Sanktionen bis zu 100% der Regelleistung sind nach wie vor möglich, wenn das Jobcenter beispielsweise „fehlende Mitwirkung“ moniert. Wie schwammig dieser Begriff ist, sieht man daran, dass Sozialgerichte landauf landab in gut 50% aller Fälle Widersprüchen gegen solcherlei Sanktionen stattgeben – was aber bis zum Sozialgerichtstermin, der aufgrund der Überlastung der Gerichte erst Monate später stattfindet, ein Leben ohne Geld für Nahrung, Miete und selbst ohne Krankenversicherung bedeutet.

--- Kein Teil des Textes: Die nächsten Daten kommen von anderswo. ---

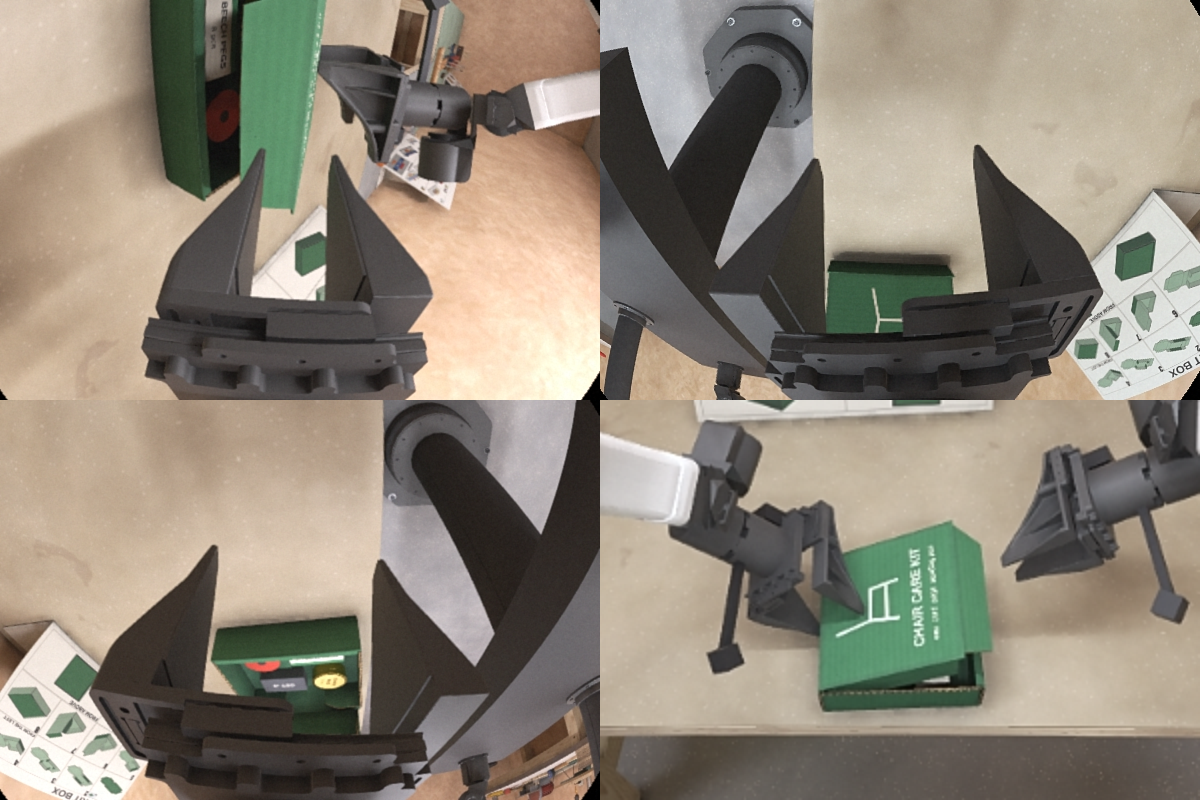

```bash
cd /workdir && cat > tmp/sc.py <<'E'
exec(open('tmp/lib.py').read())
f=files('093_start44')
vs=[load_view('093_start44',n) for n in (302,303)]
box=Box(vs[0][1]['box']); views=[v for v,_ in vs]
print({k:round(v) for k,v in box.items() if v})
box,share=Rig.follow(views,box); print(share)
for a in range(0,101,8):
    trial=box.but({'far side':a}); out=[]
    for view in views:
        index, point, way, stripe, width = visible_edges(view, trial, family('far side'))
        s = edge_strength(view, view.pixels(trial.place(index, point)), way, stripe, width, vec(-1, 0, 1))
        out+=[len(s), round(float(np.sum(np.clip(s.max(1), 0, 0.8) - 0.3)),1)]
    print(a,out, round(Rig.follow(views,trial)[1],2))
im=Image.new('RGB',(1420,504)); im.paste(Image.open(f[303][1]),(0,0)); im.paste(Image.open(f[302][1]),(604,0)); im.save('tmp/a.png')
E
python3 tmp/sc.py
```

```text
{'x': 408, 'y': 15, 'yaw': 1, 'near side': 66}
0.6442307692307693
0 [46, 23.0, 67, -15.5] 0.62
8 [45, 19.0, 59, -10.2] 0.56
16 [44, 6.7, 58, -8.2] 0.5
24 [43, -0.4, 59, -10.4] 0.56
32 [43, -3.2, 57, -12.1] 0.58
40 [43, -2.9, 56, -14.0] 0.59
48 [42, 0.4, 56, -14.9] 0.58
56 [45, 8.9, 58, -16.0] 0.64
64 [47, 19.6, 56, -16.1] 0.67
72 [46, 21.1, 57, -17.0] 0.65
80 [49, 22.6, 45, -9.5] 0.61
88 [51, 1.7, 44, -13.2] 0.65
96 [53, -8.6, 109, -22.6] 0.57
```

Auch bei der Nichtberücksichtigung der tatsächlichen Unterkunftskosten wegen angeblicher „Unangemessenheit der Miethöhe“ gibt es keine Besserung. Zur Zeit müssen rund 400.000 Hartz IV-Haushalte bundesweit durchschnittlich 91 Euro für Miete pro Monat vom kargen Regelsatz abzwacken – obwohl jeder weiß, dass die wenigen freien Wohnungen, die es zur Zeit überhaupt noch gibt, allesamt überteuert sind.

Die größte Unverschämtheit ist der nach wie vor künstlich heruntergerechnete Regelsatz von 502 Euro. Nicht nur der Paritätische Wohlfahrtsverband, auch andere Sozialverbände kritisieren die amtliche Berechnungsmethode als ungeeignet, das verfassungsrechtlich gebotene soziokulturelle Existenzminimum abzusichern. Nach Berechnungen der Paritätischen Forschungsstelle müssten die Leistungen hierzu auf mindestens 725 Euro angehoben werden – was einer Erhöhung von rund 50 Prozent entspricht.

Hinzu kommen die hohen Energiepreise. Im Regelsatz sind für Strom völlig unzureichende 15,43 Euro pro Monat vorgesehen. Diese Kosten müssten wie die Kosten für Heizung zusätzlich zum Regelsatz gezahlt werden, statt Teil des Regelsatzes zu sein.

Statt der ewigen Leier von Politik und Unternehmen, ein Lohnabstand müsse eingehalten werden, sonst lohne sich Arbeit nicht mehr, deshalb müsse der Regelsatz niedrig bleiben, sollte man besser die Löhne auf eine vernünftige Höhe anheben. Mehr als jeder fünfte Hartz IV-Bezieher ist heute schon Aufstocker, weil er trotz Fulltime-Job von seinem Gehalt nicht leben kann.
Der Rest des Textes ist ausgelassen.